— Считайте до пятидесяти, — говорит старый доктор.
— Один, два, три, четыре, пять...
И считал, и считал: пятнадцать... двадцать... тридцать... тридцать один... тридцать два... И думал: «Вот, может быть, и не усну... Еще будет хлопот...» Только тело куда-то все глубже и легче летит, летит, летит... Приятный и болезненно-легкий туман обволакивает мысли... Вниз, вниз, вниз... Сорок два, сорок три... Шепотом: сорок че-ты-ре... Еле слышно: сорок... пять... Конец.
Сознание угасло. Досчитал до сорока пяти — и умер. Так, видимо, и умирают люди, с такой же постепенной потерей сознания.
Когда тело резали острыми ножами, когда перебирали щипчиками жилы, когда сквозь дырочки в живом мясе протягивали дренажные трубочки, когда заталкивали в раны тугие тампоны,— мычал и утихал. И часто слушали сердце: бьется ли?
Потом бледного, обескровленного, но живого отвезли в палату и положили на прежнее место. Была вялость, мутило — и было отрадно-легко. Операцию сделали.
— А где же та пуля? Вынули?
— Молчите, не разговаривайте! Потом!
***
И так день за днем... И день за днем.
Я поправляюсь. Я набираюсь сил. Сладкое томление в сердце и во всем теле.
Приходят какие-то дамы-благотворительницы. Приносят гостинцы: яблочко, конфетку, евангелие. Нет, дайте газету! Грустно в газетах. Где ты теперь, дорогая батарея? Где вы, милые товарищи? Не здесь, не здесь, не с этими дамами- благотворительницами и сестрицами моя душа, а там, там, в окопах. И невольно наворачиваются слезы. Надо спрятаться с этими слезами. Тут, среди этих воинственно настроенных жителей тыла, никто не может представить себе, что переживает батарея. Они спрашивают и спрашивают, как там нашим бедненьким солдатикам в окопах, но противно говорить с ними об этом. Отцепитесь, отцепитесь!
Из дому пишут: тревожатся, отец хочет приехать в госпиталь, от Стефана давно нет вестей, с тех пор, как его забрали, и еще многих забрали, многих, многих, рады, что операция позади, ждут домой, на Рождество... Эх!
Температура до сих пор скачет. Доктор ежедневно заботливо осматривает рану и огорчается. Что-то не так сделали? Осколка в ноге не нашли, а куда же он мог деваться? Не вылез же сам?

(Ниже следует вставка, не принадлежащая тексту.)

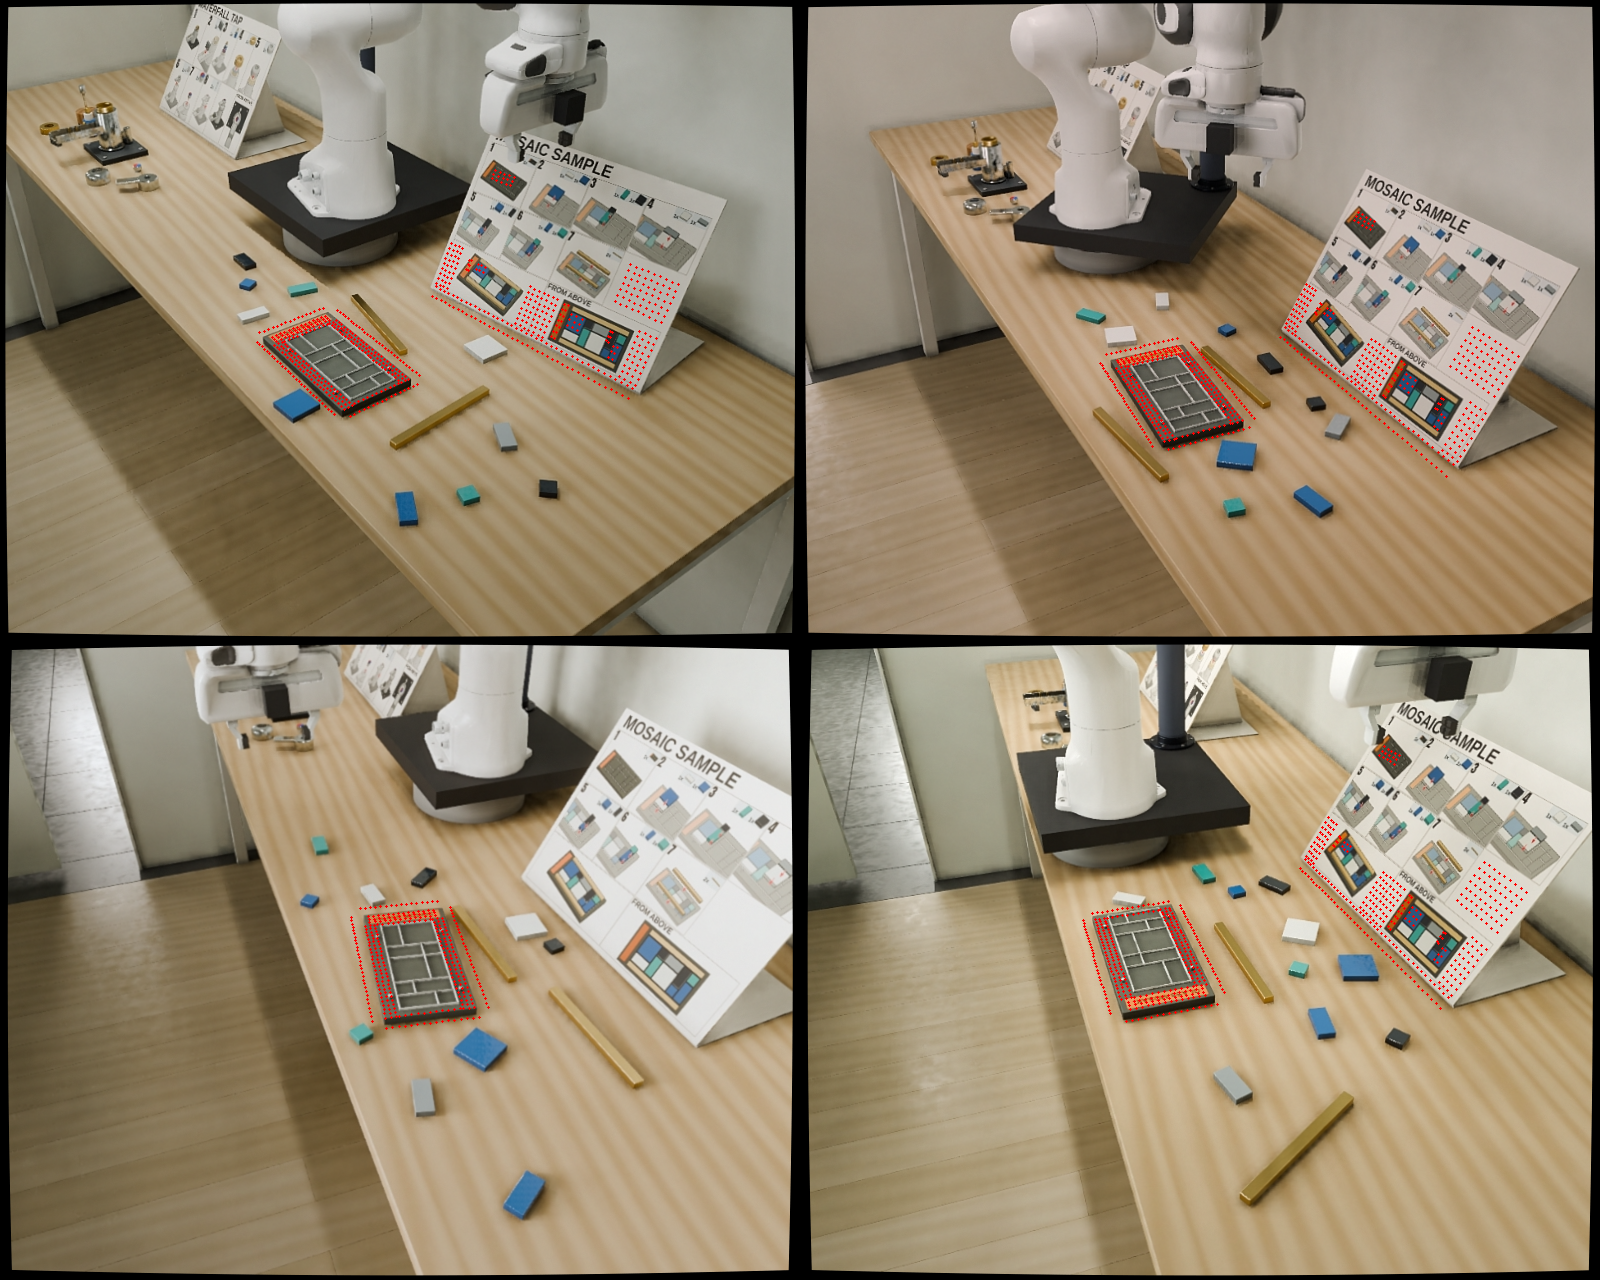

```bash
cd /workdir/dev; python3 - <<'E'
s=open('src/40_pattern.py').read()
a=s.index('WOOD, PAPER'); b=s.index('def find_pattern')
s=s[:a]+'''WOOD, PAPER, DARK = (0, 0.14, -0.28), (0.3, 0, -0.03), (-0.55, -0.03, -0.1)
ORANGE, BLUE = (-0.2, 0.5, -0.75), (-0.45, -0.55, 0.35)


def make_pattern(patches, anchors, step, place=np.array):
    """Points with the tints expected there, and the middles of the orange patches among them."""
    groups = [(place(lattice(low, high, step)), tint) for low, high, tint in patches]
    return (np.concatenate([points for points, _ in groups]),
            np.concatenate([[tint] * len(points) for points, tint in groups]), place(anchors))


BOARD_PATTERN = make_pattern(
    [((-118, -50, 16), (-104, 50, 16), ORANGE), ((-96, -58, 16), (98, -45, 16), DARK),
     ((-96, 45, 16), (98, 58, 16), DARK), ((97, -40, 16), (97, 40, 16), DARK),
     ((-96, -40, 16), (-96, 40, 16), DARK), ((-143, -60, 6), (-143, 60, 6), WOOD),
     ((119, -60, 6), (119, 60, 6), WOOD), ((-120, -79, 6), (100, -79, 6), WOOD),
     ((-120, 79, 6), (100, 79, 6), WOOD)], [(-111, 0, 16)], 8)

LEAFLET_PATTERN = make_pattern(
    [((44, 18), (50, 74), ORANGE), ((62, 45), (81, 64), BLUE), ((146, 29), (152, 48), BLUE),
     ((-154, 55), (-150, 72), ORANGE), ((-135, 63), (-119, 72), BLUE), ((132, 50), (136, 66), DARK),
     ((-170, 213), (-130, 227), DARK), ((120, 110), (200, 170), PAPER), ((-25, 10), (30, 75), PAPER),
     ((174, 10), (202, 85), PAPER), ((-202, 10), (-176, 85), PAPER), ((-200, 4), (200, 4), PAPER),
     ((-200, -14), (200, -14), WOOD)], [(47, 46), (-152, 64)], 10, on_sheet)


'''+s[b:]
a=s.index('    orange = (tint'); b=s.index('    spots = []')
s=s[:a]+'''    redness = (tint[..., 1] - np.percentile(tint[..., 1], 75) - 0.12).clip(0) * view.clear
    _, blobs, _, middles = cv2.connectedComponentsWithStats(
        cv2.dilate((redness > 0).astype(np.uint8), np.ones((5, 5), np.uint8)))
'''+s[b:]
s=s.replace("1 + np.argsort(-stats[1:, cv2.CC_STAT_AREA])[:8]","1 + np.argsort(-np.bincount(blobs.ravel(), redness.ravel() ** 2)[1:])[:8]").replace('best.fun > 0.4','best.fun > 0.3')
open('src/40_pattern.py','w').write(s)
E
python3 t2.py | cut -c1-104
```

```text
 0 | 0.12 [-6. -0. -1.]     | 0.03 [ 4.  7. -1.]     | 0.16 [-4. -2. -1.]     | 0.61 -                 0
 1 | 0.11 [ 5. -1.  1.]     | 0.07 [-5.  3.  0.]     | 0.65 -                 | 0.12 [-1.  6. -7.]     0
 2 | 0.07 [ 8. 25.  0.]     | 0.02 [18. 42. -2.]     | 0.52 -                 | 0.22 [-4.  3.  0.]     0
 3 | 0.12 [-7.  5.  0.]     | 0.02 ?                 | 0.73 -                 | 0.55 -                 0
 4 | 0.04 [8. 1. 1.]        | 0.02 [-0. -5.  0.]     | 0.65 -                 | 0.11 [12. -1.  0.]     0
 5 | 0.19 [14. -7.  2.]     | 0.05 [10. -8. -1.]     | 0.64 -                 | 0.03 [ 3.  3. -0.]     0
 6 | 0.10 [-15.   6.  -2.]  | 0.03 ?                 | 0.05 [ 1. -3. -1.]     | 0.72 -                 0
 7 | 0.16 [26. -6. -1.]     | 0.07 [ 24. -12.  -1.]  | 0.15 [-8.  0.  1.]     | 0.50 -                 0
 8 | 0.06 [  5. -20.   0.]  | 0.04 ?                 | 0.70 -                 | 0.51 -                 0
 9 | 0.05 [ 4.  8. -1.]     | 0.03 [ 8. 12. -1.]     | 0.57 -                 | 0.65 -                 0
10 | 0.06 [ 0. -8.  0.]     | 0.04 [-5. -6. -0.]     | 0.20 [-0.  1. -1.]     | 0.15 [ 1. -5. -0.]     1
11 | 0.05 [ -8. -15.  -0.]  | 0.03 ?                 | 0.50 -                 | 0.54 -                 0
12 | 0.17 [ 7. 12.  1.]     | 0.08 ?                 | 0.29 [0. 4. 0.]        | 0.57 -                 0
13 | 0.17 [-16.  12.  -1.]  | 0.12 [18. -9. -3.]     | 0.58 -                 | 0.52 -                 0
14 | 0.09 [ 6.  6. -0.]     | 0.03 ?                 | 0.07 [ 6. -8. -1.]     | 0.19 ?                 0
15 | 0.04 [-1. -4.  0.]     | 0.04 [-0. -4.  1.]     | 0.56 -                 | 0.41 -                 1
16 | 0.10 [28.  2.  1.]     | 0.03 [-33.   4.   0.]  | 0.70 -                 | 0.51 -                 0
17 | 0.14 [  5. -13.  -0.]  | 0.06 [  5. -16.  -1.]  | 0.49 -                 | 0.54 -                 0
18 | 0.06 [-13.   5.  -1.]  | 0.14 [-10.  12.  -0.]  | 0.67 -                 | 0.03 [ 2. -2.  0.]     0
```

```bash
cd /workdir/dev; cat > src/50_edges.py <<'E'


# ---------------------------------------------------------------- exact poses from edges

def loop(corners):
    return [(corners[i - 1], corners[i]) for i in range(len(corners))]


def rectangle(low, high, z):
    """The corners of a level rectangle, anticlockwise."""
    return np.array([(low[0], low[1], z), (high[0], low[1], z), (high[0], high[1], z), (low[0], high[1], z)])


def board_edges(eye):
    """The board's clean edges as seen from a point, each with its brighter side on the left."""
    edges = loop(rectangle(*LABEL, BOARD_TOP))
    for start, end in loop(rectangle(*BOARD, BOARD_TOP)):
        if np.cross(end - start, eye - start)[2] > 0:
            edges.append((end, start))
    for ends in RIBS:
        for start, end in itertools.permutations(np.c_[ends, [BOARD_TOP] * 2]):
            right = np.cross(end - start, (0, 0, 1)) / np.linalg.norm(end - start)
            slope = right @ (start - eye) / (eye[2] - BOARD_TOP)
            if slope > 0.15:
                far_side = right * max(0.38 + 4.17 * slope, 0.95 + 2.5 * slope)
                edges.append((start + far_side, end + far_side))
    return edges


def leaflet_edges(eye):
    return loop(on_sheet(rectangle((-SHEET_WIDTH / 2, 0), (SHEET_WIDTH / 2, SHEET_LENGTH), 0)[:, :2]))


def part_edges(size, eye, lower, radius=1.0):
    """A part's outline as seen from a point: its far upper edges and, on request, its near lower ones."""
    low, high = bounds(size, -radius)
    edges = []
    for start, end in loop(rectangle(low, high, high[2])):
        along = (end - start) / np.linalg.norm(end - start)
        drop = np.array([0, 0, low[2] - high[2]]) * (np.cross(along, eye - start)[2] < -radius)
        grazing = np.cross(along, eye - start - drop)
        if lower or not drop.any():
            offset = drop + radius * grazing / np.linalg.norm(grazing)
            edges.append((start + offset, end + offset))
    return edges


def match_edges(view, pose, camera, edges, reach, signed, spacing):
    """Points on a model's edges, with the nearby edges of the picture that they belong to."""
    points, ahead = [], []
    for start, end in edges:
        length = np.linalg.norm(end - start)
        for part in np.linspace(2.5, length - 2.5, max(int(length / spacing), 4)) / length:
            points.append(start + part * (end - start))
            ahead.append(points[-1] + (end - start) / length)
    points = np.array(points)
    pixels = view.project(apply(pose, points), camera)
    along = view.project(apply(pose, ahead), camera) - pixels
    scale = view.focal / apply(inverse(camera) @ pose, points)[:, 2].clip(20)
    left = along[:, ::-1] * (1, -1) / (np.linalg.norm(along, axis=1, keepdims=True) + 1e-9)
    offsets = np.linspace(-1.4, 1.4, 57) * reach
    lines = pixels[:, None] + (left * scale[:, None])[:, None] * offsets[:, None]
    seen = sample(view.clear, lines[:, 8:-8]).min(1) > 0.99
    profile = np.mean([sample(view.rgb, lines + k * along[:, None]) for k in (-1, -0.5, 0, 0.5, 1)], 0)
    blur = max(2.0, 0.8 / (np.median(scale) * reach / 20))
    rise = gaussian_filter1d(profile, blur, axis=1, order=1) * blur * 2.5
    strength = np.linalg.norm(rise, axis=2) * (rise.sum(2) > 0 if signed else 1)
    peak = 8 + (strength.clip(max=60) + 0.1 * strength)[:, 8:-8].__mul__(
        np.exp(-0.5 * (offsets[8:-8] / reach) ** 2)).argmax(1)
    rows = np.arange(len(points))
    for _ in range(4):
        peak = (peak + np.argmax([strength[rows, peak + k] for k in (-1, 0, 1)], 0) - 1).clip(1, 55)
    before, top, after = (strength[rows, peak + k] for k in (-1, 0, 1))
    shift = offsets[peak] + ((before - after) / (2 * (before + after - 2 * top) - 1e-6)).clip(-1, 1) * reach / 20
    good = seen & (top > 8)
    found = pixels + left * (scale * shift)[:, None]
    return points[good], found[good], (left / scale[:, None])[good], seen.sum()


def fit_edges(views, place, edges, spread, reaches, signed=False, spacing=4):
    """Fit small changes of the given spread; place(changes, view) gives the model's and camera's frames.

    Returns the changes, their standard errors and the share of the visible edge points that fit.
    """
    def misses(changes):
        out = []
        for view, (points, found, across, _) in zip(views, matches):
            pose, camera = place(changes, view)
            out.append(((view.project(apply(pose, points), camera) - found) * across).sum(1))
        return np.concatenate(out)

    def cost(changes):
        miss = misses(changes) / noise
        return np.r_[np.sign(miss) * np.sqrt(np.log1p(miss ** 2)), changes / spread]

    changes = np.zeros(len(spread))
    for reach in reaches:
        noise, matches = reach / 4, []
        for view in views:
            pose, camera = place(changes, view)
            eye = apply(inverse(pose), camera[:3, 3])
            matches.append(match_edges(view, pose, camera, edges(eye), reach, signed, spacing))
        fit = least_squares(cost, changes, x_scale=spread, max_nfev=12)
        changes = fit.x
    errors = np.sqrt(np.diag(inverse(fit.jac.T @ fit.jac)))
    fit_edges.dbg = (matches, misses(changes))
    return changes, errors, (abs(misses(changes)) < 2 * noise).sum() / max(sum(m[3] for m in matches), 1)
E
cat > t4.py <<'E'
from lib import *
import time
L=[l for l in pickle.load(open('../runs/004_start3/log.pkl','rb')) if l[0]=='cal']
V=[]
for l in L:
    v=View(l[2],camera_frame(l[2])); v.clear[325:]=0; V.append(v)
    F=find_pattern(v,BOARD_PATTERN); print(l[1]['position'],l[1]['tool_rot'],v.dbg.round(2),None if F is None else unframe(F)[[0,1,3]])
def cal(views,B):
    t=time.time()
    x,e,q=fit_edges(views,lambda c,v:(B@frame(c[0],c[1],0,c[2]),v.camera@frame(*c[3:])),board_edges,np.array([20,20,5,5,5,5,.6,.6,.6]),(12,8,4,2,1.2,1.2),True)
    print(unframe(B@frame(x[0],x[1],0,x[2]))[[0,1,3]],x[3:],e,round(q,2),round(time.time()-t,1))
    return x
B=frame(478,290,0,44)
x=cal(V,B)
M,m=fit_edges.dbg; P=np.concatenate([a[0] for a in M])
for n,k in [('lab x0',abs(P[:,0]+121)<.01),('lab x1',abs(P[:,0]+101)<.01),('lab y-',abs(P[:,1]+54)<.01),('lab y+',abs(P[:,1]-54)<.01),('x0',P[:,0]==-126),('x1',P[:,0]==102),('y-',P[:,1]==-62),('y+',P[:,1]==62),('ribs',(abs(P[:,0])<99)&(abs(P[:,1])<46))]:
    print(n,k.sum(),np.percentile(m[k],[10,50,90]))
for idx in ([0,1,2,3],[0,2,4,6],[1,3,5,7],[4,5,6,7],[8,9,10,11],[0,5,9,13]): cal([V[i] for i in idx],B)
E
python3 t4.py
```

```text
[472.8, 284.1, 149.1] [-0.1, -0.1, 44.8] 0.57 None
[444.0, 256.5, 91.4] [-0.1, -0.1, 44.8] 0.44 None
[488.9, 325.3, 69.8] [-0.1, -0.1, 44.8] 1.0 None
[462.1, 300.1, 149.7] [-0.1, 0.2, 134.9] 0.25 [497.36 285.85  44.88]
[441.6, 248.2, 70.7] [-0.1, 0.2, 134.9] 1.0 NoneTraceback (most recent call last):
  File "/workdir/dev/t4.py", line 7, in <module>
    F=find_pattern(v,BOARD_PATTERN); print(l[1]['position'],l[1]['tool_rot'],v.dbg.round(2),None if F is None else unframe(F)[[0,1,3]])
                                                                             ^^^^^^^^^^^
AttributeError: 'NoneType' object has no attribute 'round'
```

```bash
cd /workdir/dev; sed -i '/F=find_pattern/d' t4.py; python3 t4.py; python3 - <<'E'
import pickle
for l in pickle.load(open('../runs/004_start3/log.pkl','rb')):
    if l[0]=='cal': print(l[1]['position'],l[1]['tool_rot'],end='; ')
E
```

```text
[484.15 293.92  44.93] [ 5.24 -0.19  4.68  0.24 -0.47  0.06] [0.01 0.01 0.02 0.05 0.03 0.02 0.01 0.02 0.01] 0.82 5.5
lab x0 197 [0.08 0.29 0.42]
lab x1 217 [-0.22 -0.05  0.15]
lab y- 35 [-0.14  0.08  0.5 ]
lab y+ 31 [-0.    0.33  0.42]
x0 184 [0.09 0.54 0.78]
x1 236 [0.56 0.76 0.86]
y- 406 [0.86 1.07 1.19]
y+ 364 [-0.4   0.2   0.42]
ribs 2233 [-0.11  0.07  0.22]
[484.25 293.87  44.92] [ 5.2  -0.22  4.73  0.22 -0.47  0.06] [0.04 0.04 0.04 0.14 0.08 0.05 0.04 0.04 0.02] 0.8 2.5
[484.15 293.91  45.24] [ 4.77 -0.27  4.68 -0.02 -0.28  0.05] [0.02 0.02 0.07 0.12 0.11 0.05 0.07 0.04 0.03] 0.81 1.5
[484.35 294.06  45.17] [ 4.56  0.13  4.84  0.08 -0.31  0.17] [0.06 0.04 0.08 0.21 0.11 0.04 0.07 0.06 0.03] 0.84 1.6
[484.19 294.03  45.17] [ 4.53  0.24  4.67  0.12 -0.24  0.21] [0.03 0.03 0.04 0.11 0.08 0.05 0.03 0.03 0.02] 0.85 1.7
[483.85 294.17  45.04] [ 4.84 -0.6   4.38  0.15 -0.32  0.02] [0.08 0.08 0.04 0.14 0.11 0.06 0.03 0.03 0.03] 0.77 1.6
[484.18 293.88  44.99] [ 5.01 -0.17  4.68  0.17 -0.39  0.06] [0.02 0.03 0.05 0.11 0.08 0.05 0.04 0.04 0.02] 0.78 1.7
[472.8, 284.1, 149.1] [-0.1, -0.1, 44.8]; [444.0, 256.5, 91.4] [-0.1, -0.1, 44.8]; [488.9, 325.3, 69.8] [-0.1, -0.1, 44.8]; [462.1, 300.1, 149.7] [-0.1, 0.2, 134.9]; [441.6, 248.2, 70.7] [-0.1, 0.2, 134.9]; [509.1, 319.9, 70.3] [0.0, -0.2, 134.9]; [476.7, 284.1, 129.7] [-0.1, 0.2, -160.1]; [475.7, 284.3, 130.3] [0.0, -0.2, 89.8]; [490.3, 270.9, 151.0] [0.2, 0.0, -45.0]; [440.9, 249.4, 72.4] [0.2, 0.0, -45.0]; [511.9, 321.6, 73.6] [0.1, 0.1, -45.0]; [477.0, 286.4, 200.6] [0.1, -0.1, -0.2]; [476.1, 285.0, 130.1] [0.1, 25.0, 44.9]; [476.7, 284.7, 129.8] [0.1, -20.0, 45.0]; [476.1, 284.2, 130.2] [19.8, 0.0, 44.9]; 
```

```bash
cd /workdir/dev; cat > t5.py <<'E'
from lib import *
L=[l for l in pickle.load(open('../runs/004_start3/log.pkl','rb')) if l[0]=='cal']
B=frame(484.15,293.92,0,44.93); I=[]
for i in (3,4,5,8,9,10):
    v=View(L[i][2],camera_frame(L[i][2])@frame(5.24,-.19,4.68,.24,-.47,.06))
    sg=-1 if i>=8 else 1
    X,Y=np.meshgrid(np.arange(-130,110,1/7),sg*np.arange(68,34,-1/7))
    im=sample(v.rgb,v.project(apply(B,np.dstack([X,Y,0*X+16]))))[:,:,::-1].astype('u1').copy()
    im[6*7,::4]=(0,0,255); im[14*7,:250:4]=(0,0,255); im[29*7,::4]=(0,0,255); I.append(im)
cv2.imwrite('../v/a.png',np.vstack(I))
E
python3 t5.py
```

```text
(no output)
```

Я капризный, нетерпеливый больной, но разве я виноват, что столько времени лежу плашмя и на девятнадцатый день после операции еле-еле могу шевельнуть ногой?
А эти адские муки на перевязках, когда мне в живом мясе протягивают дренажные трубочки... Эх!Палата небольшая, и все в ней тяжелораненные. Как раз напротив меня — Саксан, тяжелораненный солдат-немец из Саратовской губернии.
Саксан всех ненавидит, и перестилать свою постель позволяет только няне или той сестре, которая под диктовку писала письма его родным. И зачем ему перестилать, и зачем подкладывать воздушные пузыри, если у него пролежень на пролежне и мясо на нем гниет, дух тяжелый, даже дыхание спирает, и только подкожными впрыскиваниями, морфием держится человек... Он умрет. И уже не жалеют для него морфия и дают, только бы он молчал.
А он часто не молчит, и как придут к нему, он кричит:
— Уходите от меня, а то как схвачу стул, так всех вас бить стану...
Умирал он ночью в конце ноября. Позвал няню. Она пришла.
— Что вам? — спрашивает, а сама боится, видит, что у него глаза бегают.
— Прощай! — хрипло и зло шепчет Саксан. — Я попрощаться позвал... — и протягивает няне руку из одних костей.